Not necessarily, say theologians. "We are fully a part of nature, and as natural beings who are living and creating synthetic life, we are in a sense life creating more life, which is what's been going on in evolution for 4 billion years now," says John Haught, a Catholic theologian at Georgetown University in Washington DC. "And that does not in principle rule out that God would still be creating life using natural causes - namely us - which is the way in which theology understands God as always operating in the world."
One thing seems certain; synthetic life will provide philosophers with plenty to chew on right from the start. Until now, efforts to come up with a good definition of life have been hampered by the fact that we are trying to generalise from just one example, the life that arose here on Earth. Having a second form, completely independent and based on different chemistry, should give a new perspective on this age-old question. And knowing what did or did not work in the lab, may also help us understand the origin of life - the first version, that is - on Earth.
The Los Alamos Bug
Containment This relies on the fact that oil and water do not mix. The components of each individual Bug are contained by a droplet of fatty acids, suspended in a watery solution enclosed by a test tube. Each fatty acid molecule has a negatively charged head which is attracted to water and which faces out into the watery environment, and a water-hating oily tail facing inward.
Heredity Instead of DNA the Bug has short stretches of peptide nucleic acid, or PNA. Like DNA, PNA is made of two intertwining strands containing the genetic "letters" A, T, C and G. And like DNA, the sequences of letters on these stands complement each other. A pairs up with T and C pairs with G.
The strands have a peptide backbone which does not carry an electrical charge, so will dissolve in fat. This means that the molecules of PNA prefer to face the inside of the fatty acid droplet, like crumbs embedded in the surface of a piece of chewing gum.
This gives the molecule unusual mobility. In its usual double-stranded form, with its two peptide backbones facing outwards, a PNA molecule is completely fat-soluble, so it will sink into the oily centre of the Bug's droplet. But above some critical temperature, the two strands of the PNA double helix separate spontaneously. When this happens, the bases, which bear a slight charge, are exposed and attracted to the Bug's watery environment.
So these single-stranded PNA molecules should then migrate to the edge of the droplet where the backbone can remain in the oil while the bases interact with the water outside.
This mobility provides the handle needed to control replication. The plan is to supply the Bug with short bits of single-stranded PNA precursors, just half the length of its tiny genome. If a single-stranded PNA gene on the Bug's surface encounters two of these "nutrient" PNAs with the right base sequences, it will pair with them to form a double-stranded PNA molecule. This should then sink down into the droplet, where conditions favour the joining-up of the two "nutrient" fragments into a whole strand.
Eventually, the double-stranded molecule will dissociate once again and its two strands drift back to the surface where each can pick up new partners - a rudimentary form of replication.

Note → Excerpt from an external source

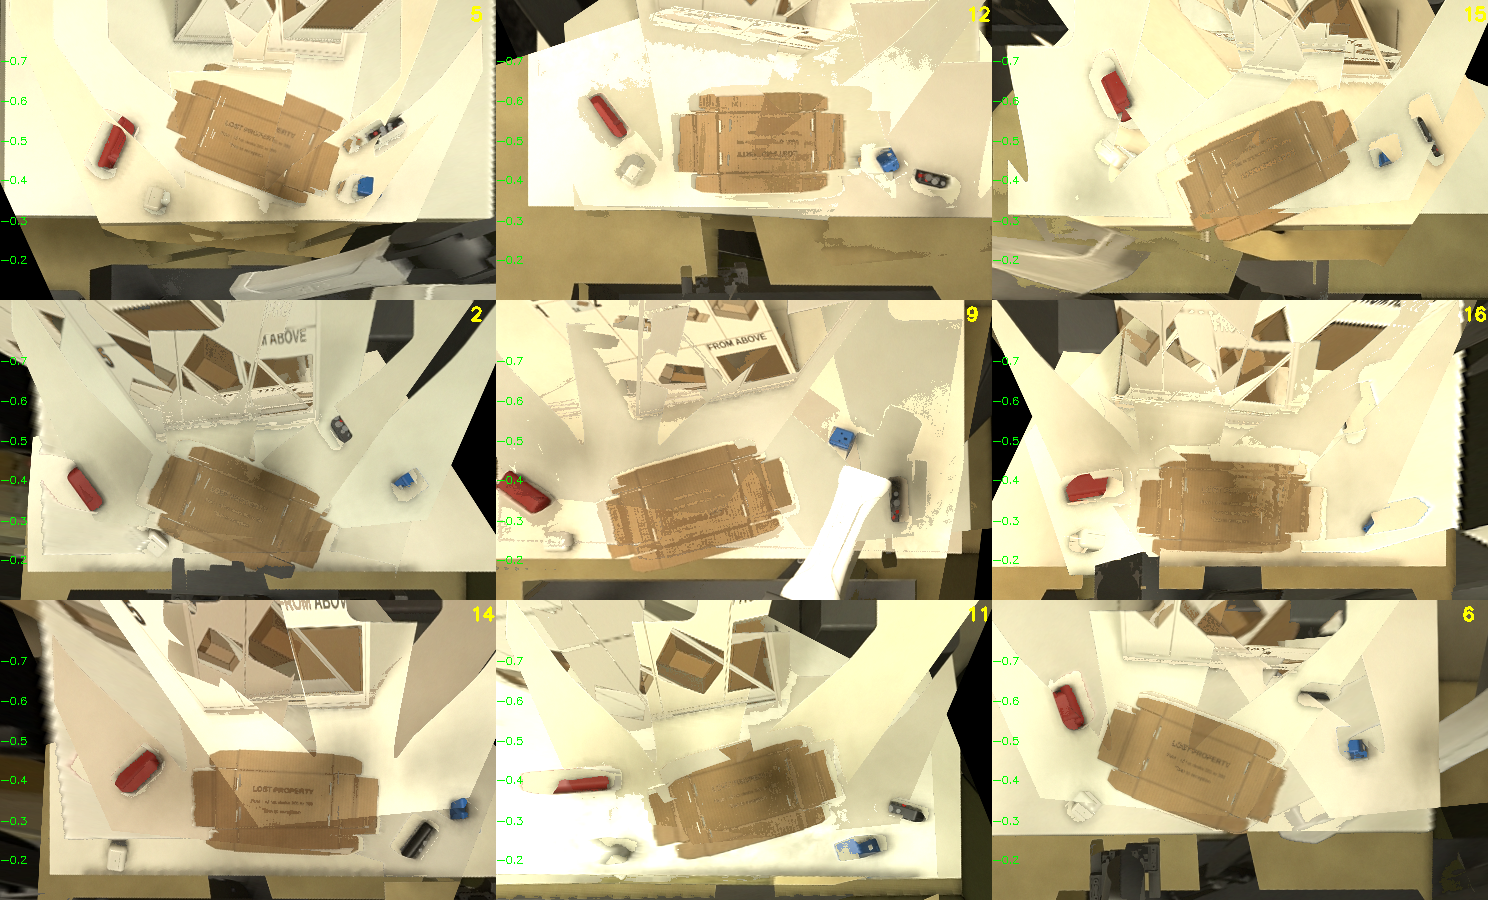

Metabolism The third essential part of the Bug's life - metabolism - has also been pared to its barest minimum. The researchers plan to "feed" the Bug with fatty acid precursors. These will have photosensitive molecules attached their charged "head" ends. These photosensitive caps mask the charged head, making the molecules completely fat soluble. This means they will tend to collect within the Bug's droplets.
When light strikes the photosensitive cap, it breaks off, exposing the negatively charged fatty acid head, which migrates back to the surface of the droplet. Eventually, so many new fatty acids will be produced that they will not all fit on the surface and the droplet will split in two to create a larger surface area.
The Bug will also be supplied with inactive PNA precursors bound to a photosensitive molecule. Once again, when light strikes this photosensitiser, it breaks off to release the active PNA fragment.
Effective metabolism also requires one more step to prevent the photosensitive molecule, once broken off, from re-sticking to the fatty acid or PNA and so deactivating it once again. The PNA genetic material prevents this by acting as a rudimentary wire, conducting electrons to neutralise the photosensitiser. In this way, the Bug's "genome" plays an active role in the metabolic process.
Evolution If all goes according to plan, these three components - container, genome, metabolism - should fit together to provide all the essentials for Darwinian evolution. As the Bugs grow and reproduce, corralled in a test tube, natural selection should favour PNA base sequences that pair up and split off fastest, and also conduct electrons most efficiently to the photosensitisers.
Synthetic slaves Artificial organisms could be custom-built for particular tasks:
# break down toxic compounds
# produce useful chemicals such as hydrogen fuel
# act as "living pharmaceuticals", delivering drugs in the body in an adaptive way
# be tiny diagnosticians, roaming our bodies, collecting information and checking for problems
# become part of machines that can repair themselves as living beings do
From issue 2486 of New Scientist magazine, 12 February 2005, page 28
Race for the ultimate prize
THE Los Alamos Bug has some stiff competition in the race to be the first artificial life form, especially since some of the entrants are taking much more conventional routes to that goal.
At the Institute for Biological Energy Alternatives in Rockville, Maryland, Craig Venter, leader of the private group that sequenced the human genome, and colleague Hamilton Smith are trying to create a new life form by extracting the genome from an existing bacterium and replacing it with a synthetic genome stripped down to a bare minimum of genes (New Scientist, 31 May 2003, p 28).
Because this approach leaves most of the cell's machinery intact, Venter's team is widely expected to be the first to succeed, perhaps within a few months or years. (Uncharacteristically, Venter is not talking to the press about this project.) However, Venter's new organism will end up looking very much like existing life.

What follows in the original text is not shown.